I keep revisiting this draft, which I started a long time ago, when the Supreme Court decision on Dobbs was first leaked. I’ve written about abortion before, of course, but I keep wanting to express myself in just the right way, which is not only difficult, but, I’m inclined to think, has gotten harder since I don’t write as much these days. (Incidental update: I’m now back to being an actuary, working full-time at a private-sector employer, which means less personal writing and, overall, an adjustment to moving hobby-type activities and errand and family activities to the evenings and weekends, without the same opportunity as I had, even when I was working at my prior job, to take a long lunch when I wanted to write something, since I am now working full rather than part-time.)
It should not surprise readers that I am pleased that Roe v.
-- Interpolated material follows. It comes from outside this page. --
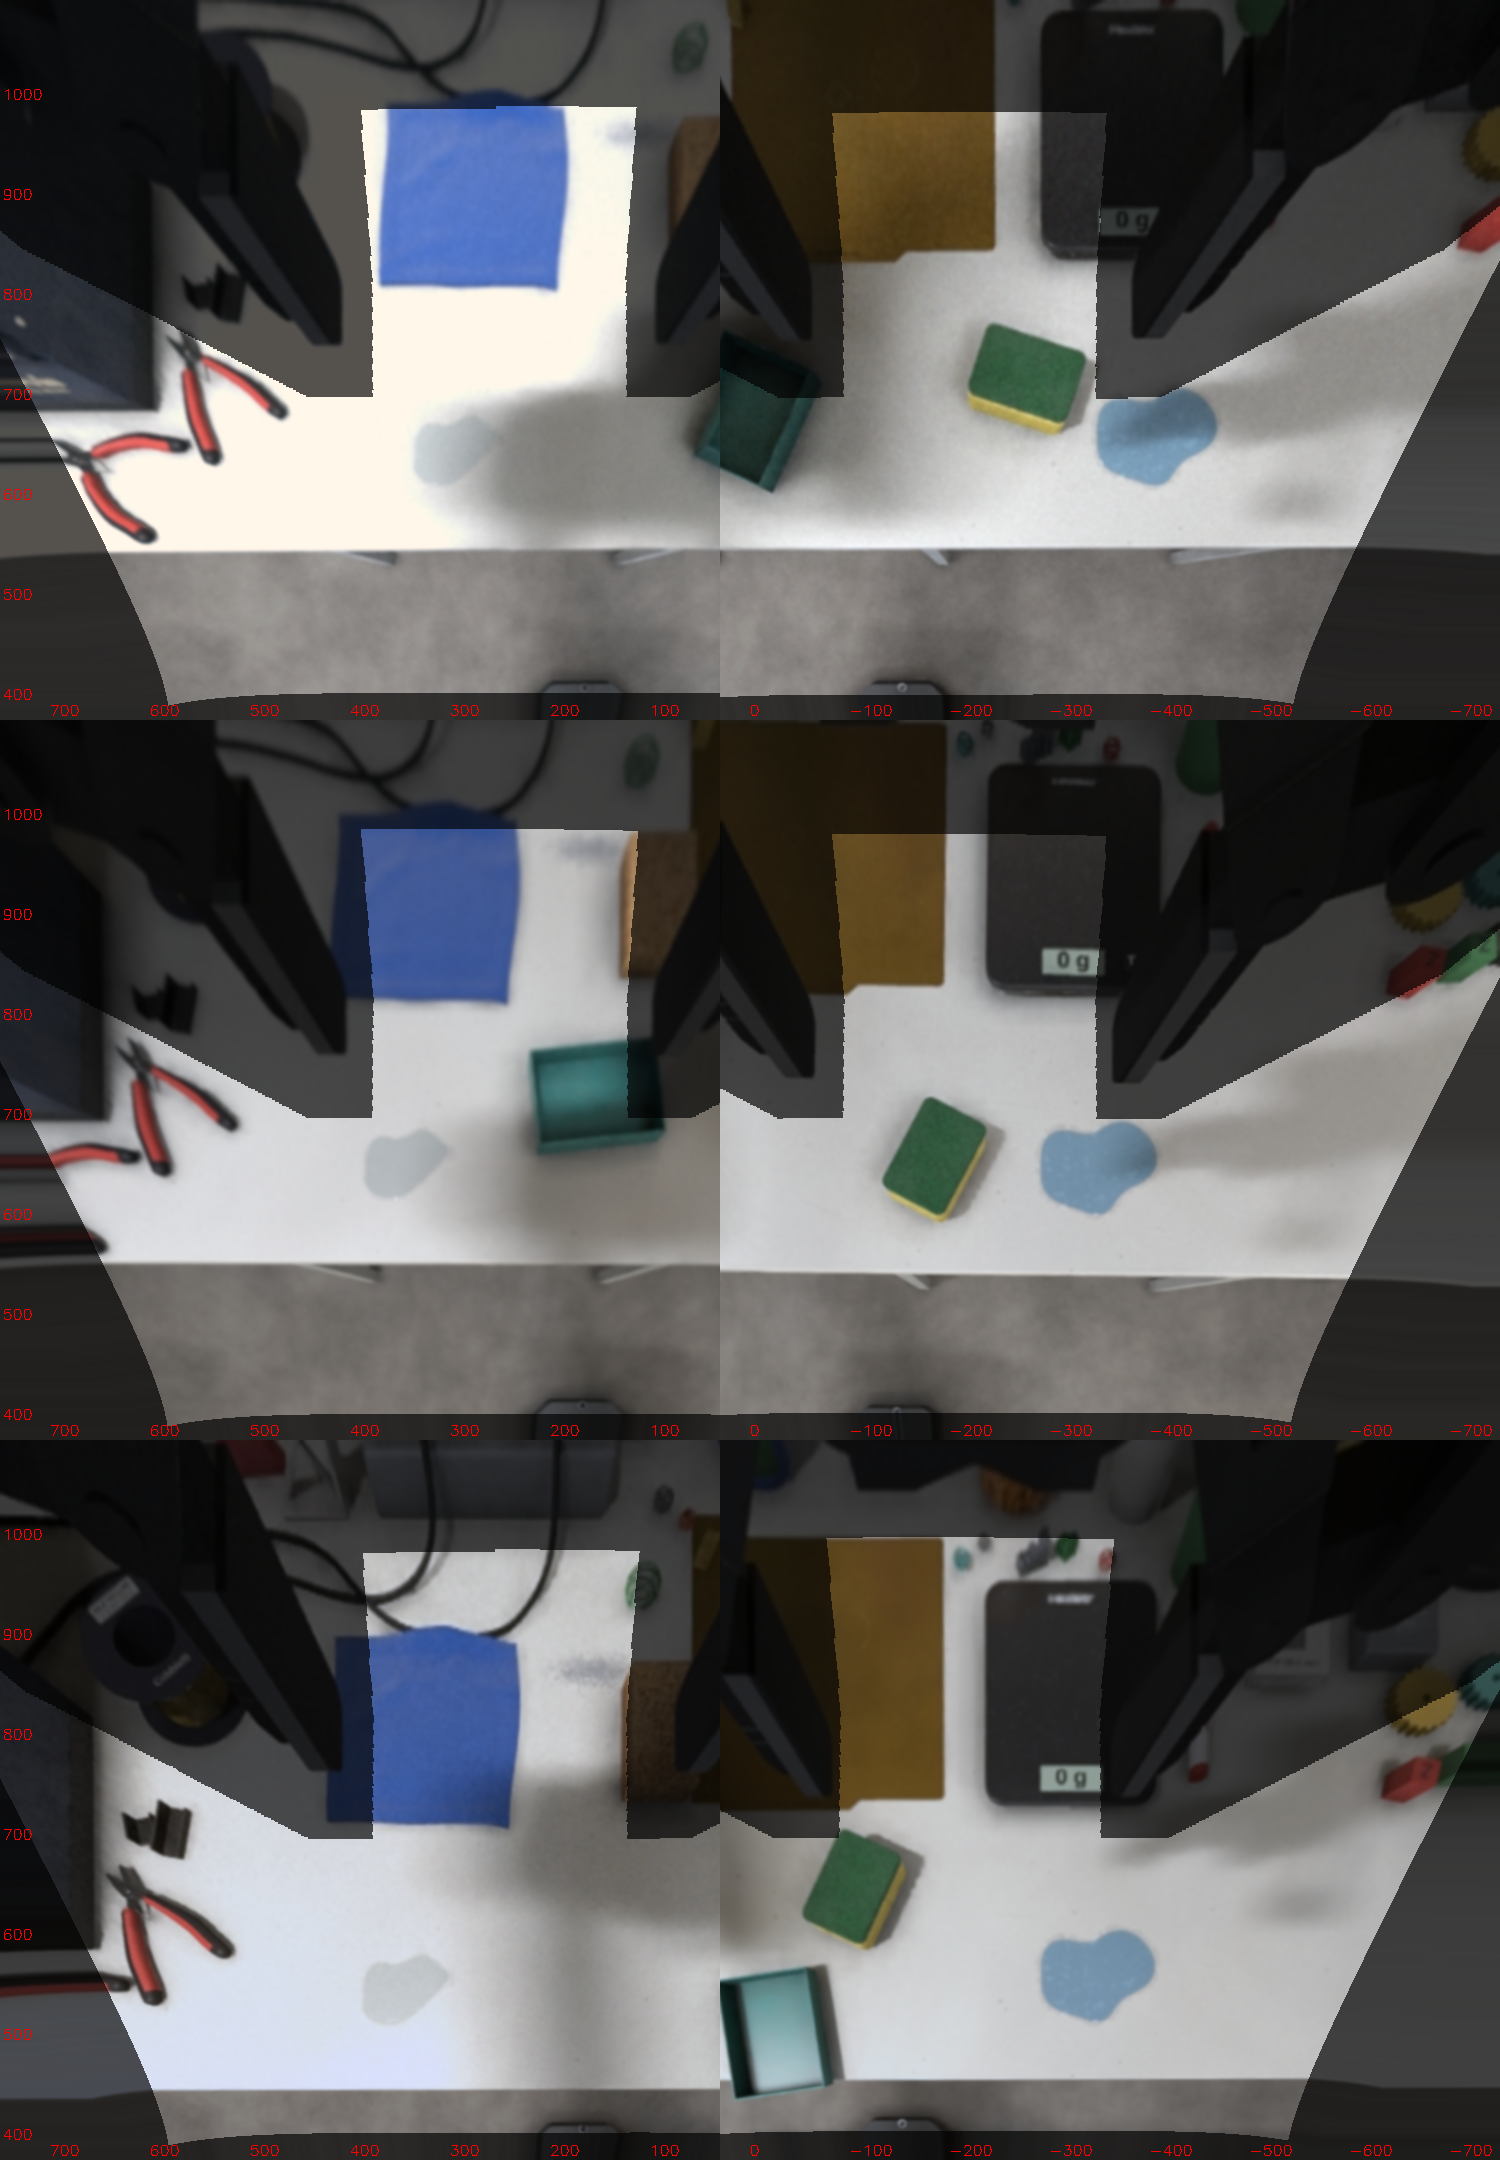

Wade has been overturned. For all who are horrified that the Supreme Court has made what they think is a “political” decision, I view it as simply the undoing of a prior “political” decision that should have never been made. For those who think that precedent should be sacrosanct, I will call to mind Brown v. Board of Education overturning Plessy v. Ferguson, and the numerous gun restrictionist advocates who believe that Heller, the decision determining/confirming the individual right to bear arms, should be overturned. I also reject the idea that the Supreme Court should base its decisions on what appears to be fair or their perception of “justice” rather than whether the Constitution has something to say about the matter, and that, where the Constitution is silent, especially when there is a conflict in rights, it is up to the legislatures to choose to legislate, or not, and decide where to draw the line on the subject at hand.
At the same time, I am distressed by what seems to be a sort of “retaliatory” lawmaking by “blue” states and poorly-thought-out overenthusiastic restrictions by “red” states. Illinois started out by removing all remaining restrictions from its abortion legislation, requiring that insurance cover abortion with copays no different than for “other pregnancy care” and permitting abortion at any time in the pregnancy for reasons of “emotional health.” Various other states have enacted similar legislation and now California is in the middle of enacting legislation which would directly provide money to women to cover the costs of traveling to California for abortions. At the same time, various other states — Oklahoma comes to mind — are quickly passing bans, and other states have had “trigger laws” all along, but the legislation does not seem to clearly spell out how women with ectopic pregnancies, miscarriages underway or life-threatening emergencies are protected (either that, or the activists who claim women are at risk are telling lies, but I follow enough twitter accounts that I should have seen clarifications, were anti-abortion activists working hard enough at getting the word out). I would certainly prefer some sort of middle-ground in which some degree of abortion is available everywhere, but restricted to the earliest stages, than an outcome in which abortion is completely banned in some states and enthusiastically celebrated in others, because, even though every abortion takes a human life, it is, simply, honestly, worse, the more developed the child is — and that’s not just a matter of pain or some greater degree of sentience, but the fact that I think it harms all of us as a society, to accept the killing of what we all know is a human being, at a stage of development well beyond the “it looks weird,” because it suits our purposes.
It dismays me that in the space of a decade we have gone from “I am personally opposed to abortion but don’t feel comfortable with a ban” to “abortion is a positive good.” I have written about this in the past (or I think I have!), with respect to the sort of voices that are loud in the political discourse, the “shout your abortion,” the move from justifying abortion because of the difficult personal circumstances of women seeking abortion to the insistence that abortion is simply not a decision of any moral significance, but rather a routine medical procedure, to be avoided where possible only insofar as it is costlier and more inconvenient than consistent use of contraception.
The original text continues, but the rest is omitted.